Not only that, Zelensky lacked anything resembling unified American support. The whole world now knows that President Trump does not like Ukraine and accuses them of trying to “take him down” in 2016. They know he sees the country as irredeemably corrupt and uniformly unsupportive of his political future. They know that Trump put Ukrainian military aid on hold and only released it reluctantly when he realized that he was about to face down a scandal that could (and will) cause his impeachment.

Meanwhile, some in the Republican Party have now embraced a debunked theory that Ukraine, rather than Russia, was responsible for interfering in the 2016 election. They adopted this theory because it’s the only way to defend Trump’s demand that Ukraine blame themselves for the hacking of the Democrats if they wanted to receive a formal visit in the White House. For those who can’t quite embrace this level of craziness, they simply argue that Ukraine was almost as guilty of Russia because some of them objected publicly to Candidate Trump’s opinion that Crimea rightfully belongs to Russia.

So, far from entering his peace negotiations with Putin from a position of strength, Zelensky was lacking support from his most important ally.

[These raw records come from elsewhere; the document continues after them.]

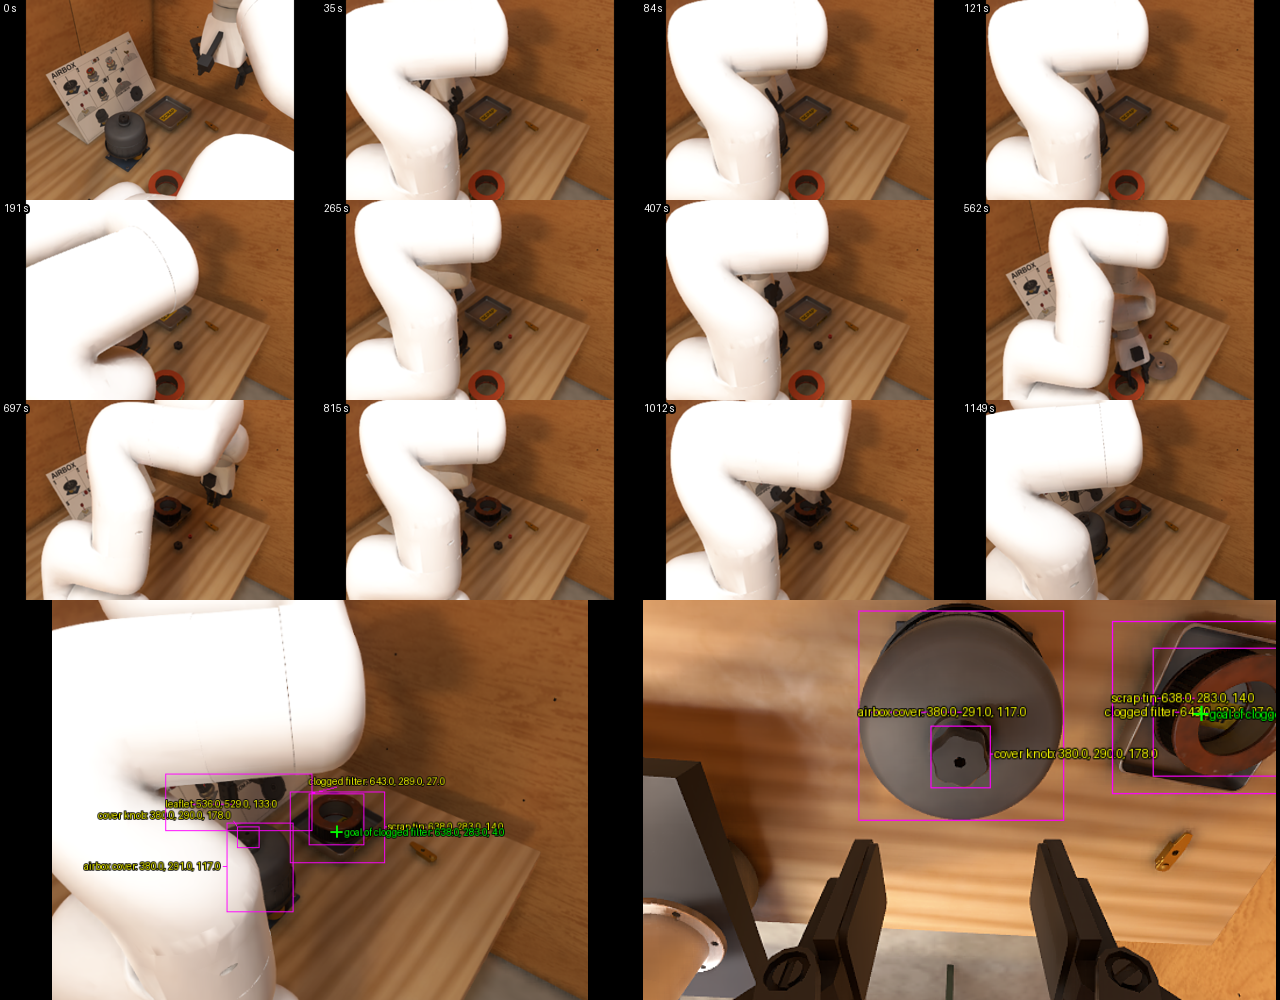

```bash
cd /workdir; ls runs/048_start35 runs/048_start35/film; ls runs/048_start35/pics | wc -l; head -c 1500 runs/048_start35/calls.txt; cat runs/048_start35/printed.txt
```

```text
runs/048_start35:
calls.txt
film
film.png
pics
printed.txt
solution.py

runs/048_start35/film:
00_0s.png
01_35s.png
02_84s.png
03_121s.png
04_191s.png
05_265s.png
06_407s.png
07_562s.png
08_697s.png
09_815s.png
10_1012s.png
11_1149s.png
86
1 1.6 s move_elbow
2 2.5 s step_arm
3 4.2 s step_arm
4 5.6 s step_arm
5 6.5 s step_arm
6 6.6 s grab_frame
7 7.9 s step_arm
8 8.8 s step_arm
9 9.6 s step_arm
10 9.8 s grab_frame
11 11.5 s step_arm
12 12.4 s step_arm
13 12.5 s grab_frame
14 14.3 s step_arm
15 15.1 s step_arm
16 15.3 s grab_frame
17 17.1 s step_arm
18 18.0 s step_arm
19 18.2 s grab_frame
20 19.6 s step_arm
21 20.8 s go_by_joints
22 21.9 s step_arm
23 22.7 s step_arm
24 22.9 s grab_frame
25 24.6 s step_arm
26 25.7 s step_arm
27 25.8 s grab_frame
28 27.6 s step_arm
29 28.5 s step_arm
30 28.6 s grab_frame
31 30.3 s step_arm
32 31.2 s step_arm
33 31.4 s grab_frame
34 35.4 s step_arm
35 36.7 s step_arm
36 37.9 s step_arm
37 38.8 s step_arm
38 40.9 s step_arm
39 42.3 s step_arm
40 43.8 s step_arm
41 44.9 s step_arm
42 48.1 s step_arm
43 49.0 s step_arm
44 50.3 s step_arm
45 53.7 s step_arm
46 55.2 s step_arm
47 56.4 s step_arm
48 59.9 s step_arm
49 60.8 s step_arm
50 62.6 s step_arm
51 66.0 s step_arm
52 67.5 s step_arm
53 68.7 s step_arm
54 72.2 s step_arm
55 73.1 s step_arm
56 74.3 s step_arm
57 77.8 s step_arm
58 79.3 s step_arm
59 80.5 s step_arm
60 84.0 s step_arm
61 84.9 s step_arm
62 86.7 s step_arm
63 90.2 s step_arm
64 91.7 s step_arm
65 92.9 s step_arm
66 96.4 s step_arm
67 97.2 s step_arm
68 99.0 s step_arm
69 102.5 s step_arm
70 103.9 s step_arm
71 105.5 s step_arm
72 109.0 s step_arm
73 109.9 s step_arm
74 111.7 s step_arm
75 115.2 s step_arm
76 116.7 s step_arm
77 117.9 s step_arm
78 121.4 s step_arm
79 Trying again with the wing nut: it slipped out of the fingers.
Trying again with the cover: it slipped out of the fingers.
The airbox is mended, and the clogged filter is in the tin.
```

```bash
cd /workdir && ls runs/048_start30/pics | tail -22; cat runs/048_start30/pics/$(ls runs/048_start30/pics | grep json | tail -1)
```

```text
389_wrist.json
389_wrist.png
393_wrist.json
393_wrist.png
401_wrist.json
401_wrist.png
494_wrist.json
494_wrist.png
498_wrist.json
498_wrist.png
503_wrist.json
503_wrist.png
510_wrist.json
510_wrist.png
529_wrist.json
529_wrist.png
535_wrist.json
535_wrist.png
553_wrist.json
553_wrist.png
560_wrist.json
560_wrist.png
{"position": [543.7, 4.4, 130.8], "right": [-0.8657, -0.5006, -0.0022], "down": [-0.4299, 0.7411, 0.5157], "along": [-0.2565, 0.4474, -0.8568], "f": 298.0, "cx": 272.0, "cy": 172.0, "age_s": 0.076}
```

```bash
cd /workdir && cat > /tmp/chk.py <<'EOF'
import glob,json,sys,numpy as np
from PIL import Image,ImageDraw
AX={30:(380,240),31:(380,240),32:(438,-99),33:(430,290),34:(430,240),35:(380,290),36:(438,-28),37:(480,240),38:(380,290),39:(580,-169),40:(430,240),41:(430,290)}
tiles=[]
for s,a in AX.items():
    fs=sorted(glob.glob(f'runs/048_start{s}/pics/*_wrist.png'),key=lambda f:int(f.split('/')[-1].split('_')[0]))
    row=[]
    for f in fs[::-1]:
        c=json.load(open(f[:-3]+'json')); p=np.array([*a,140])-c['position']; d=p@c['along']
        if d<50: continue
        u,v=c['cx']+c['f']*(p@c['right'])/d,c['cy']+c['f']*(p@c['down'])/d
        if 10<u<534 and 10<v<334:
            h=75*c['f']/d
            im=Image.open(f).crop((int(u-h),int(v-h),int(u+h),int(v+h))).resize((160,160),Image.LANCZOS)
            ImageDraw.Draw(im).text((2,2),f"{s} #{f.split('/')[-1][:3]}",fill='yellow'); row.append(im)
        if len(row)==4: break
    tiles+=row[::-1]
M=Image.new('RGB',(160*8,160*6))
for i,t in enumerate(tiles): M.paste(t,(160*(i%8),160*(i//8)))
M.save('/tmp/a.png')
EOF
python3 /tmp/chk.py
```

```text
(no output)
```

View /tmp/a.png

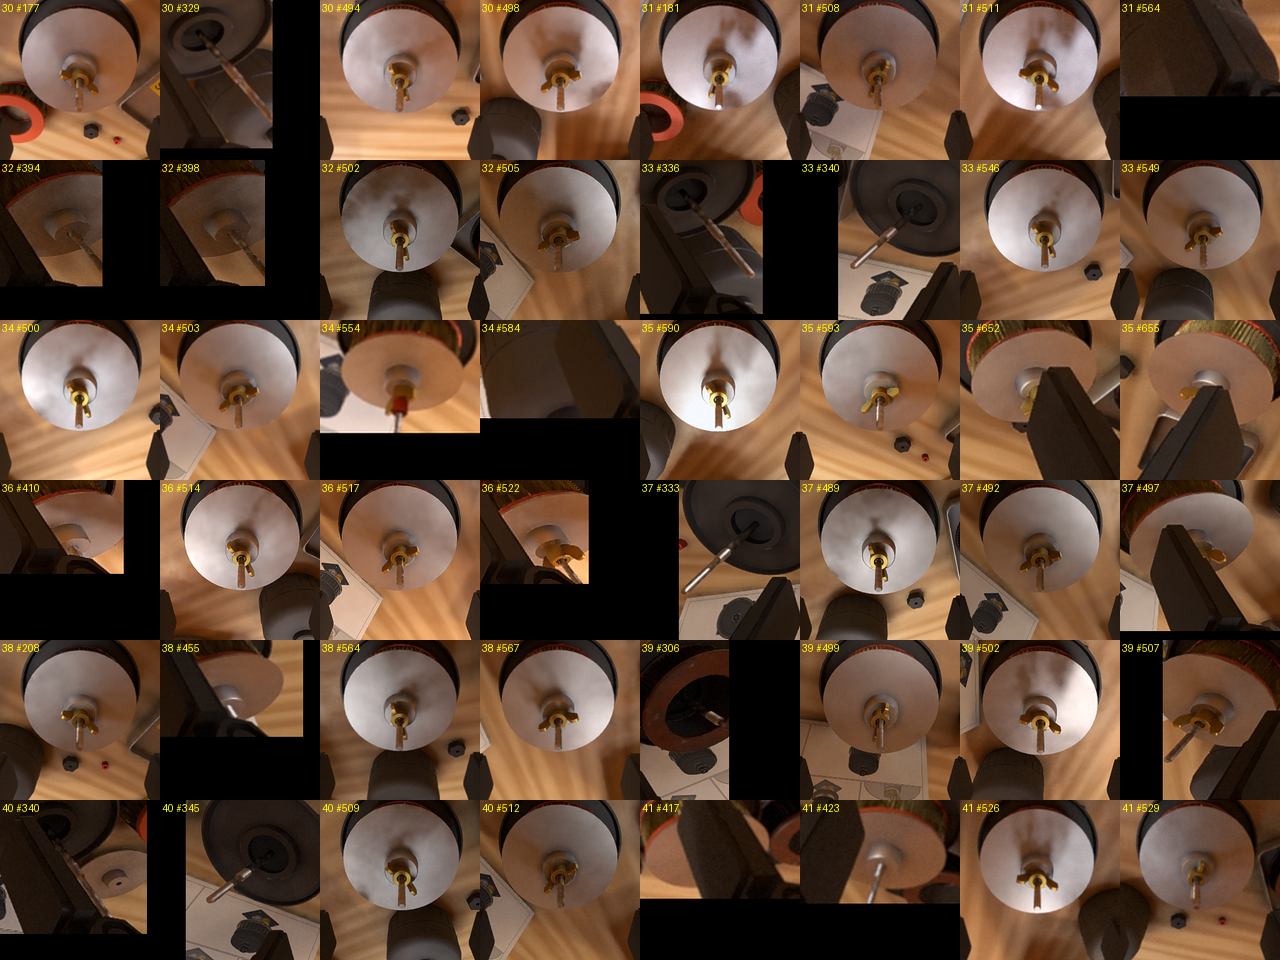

And if that wasn’t clear on Monday, it certainly became clear on Tuesday when the Russians were granted what Zelensky could not secure for himself.

Donald Trump held a closed-door meeting with the Russian foreign minister, Sergei Lavrov, at the White House on Tuesday, but the two men gave diverging accounts of what was discussed, on a day articles of impeachment were announced against the US president.

The last time Lavrov visited the White House, in May 2017, Trump was reported to have disclosed highly classified information to him about US intelligence-sharing arrangements.

On this occasion, the press were barred from the meeting, and were handed a White House statement saying, that among other topics: “President Trump warned against any Russian attempts to interfere in United States elections.”

Asked about the statement at a press conference in the Russian embassy later the same afternoon, Lavrov claimed: “No we haven’t even actually discussed elections.”

So, on the very day that the House of Representatives introduced two articles of impeachment related to Trump’s Ukraine policy, President Trump was huddling in the Oval Office privately with the foreign minister of Russia.

Simple optics should preclude such a move by our president, but he obviously feels immune from congressional pressure and absolutely unable to resist directives from the Kremlin.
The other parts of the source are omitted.